The Book Machine recently featured a post by Ken Jones, explaining his inspired use of e-book technology to create an animated, interactive children’s storybook. Ken, who’s also running the Understanding eBooks event in London on April 25, worked with UK design and animation studio Tapocketa to develop their magnificent hand-crafted eBook, Galdo’s Gift.
An eBook, Not An App
What’s unusual about Galdo’s Gift is that it’s NOT an app, even though it is available on Apple Store. This is because of their belief that an app would entail higher production costs, while books as apps really need to be offered for free to succeed–and even then are lost in a world of games.
Instead, they used the fixed-layout EPUB3 standard, which builds on the modern open standards of the web (HTML5, CSS3 and JS). The word ebook conjures up a dated image of a gray page full of text, so Tapocketa like to refer to Galdo’s Gift as a ‘Boovie’: not a book, not a movie, but a Boovie – a book in motion.
As with all technology, there were some restrictions that they had to incorporate. For example, early tests on the iPad showed that only one autoplaying and looping video was supported per two page spread. This dictated the format choice of one large animated image on each left-hand page, with the narrated story being placed on the right.
Each of the twenty-eight main spreads of the sixty-three-page book was to feature a sumptuous handmade animation. Each of them is beautifully and humorously illustrated and seamlessly loops every four seconds.
Tapocketa began to digitize their hand-drawn, hand-animated characters and then combine them with similarly created background scenes. They used Blender for modeling (constructing the skeleton ready for animation), tracking (the motion of the video taken as Eleanor moved the paper puppets), lighting, and rendering.
With the story proofread and finalized, veteran UK actor Brian Murphy was chosen as the somewhat irreverent narrator ‘King Galdo’ and suitable subtle sound effects were added.
Text and page layouts were designed and laid out in Adobe InDesign. As well as the main story, over 250 word definitions were added. Each was to be shown if tapped by the reader and each had a reveal and hide animation applied using in InDesign animations. Finally, every word of the story was to be highlighted in time with the narration using EPUB3 read-aloud ‘media overlays.’

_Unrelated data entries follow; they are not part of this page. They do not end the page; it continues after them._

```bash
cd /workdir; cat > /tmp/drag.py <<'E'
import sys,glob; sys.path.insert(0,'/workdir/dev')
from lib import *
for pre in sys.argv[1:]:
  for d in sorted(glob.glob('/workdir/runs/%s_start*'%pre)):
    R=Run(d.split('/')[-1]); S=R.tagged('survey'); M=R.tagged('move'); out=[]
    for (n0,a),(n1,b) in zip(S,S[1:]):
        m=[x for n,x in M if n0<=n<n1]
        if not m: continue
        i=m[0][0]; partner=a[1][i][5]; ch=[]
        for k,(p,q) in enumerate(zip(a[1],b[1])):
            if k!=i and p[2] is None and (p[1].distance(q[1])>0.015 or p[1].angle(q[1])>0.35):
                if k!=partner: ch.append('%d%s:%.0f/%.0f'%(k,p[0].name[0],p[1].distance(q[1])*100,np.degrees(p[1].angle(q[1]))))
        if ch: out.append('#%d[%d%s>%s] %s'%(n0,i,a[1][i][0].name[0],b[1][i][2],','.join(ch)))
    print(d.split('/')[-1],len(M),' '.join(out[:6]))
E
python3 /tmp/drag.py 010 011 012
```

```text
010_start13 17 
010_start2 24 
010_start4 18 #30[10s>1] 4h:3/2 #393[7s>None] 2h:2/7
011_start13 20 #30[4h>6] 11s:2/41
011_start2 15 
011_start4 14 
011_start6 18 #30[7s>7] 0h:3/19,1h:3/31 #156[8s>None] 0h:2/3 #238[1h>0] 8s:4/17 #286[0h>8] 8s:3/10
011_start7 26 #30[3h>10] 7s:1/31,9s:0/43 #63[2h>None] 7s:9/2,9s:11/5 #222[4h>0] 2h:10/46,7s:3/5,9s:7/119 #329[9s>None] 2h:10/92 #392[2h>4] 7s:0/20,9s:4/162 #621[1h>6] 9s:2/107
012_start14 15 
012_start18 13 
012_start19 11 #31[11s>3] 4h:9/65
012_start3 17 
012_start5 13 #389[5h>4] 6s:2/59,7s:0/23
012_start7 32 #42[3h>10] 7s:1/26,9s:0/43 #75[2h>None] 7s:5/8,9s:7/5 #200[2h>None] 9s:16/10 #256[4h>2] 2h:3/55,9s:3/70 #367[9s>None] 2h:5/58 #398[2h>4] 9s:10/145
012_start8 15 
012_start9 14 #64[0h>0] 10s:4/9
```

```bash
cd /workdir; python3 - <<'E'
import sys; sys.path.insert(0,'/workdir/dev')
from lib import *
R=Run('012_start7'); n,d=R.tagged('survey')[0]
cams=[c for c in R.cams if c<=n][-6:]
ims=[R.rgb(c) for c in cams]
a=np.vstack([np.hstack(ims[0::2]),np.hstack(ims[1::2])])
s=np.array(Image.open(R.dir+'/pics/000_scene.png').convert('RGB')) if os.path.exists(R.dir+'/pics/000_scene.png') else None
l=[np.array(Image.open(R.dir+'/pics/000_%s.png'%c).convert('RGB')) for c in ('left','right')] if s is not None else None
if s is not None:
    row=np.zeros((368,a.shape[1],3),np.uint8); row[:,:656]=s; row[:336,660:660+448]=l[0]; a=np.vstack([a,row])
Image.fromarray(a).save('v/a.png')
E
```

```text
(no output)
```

An ‘ambient soundtrack’ is a neat feature available in iBooks which is actually outside of the EPUB standard. They used this to provide an uninterrupted musical background which pleasantly plays under the narration and other sound effects and continues as the reader moves between pages.
The End Result
Once finished, the entire EPUB includes 63 fully illustrated pages, 29 videos, 32 character animations, and over 7 minutes of audio and weighs in at 75MB. Here’s a sample of the end result. Was it worth all that amazing work that went into it? You be the judge! You can buy Galdo’s Gift from iTunes–and many thanks to Marina Gioti for the tip!
Hi Nicholas. Trevor from Tapocketa here. Really well written article. Thank you and thanks to everybody for their nice comments. Will add a link to this on our site if that’s ok.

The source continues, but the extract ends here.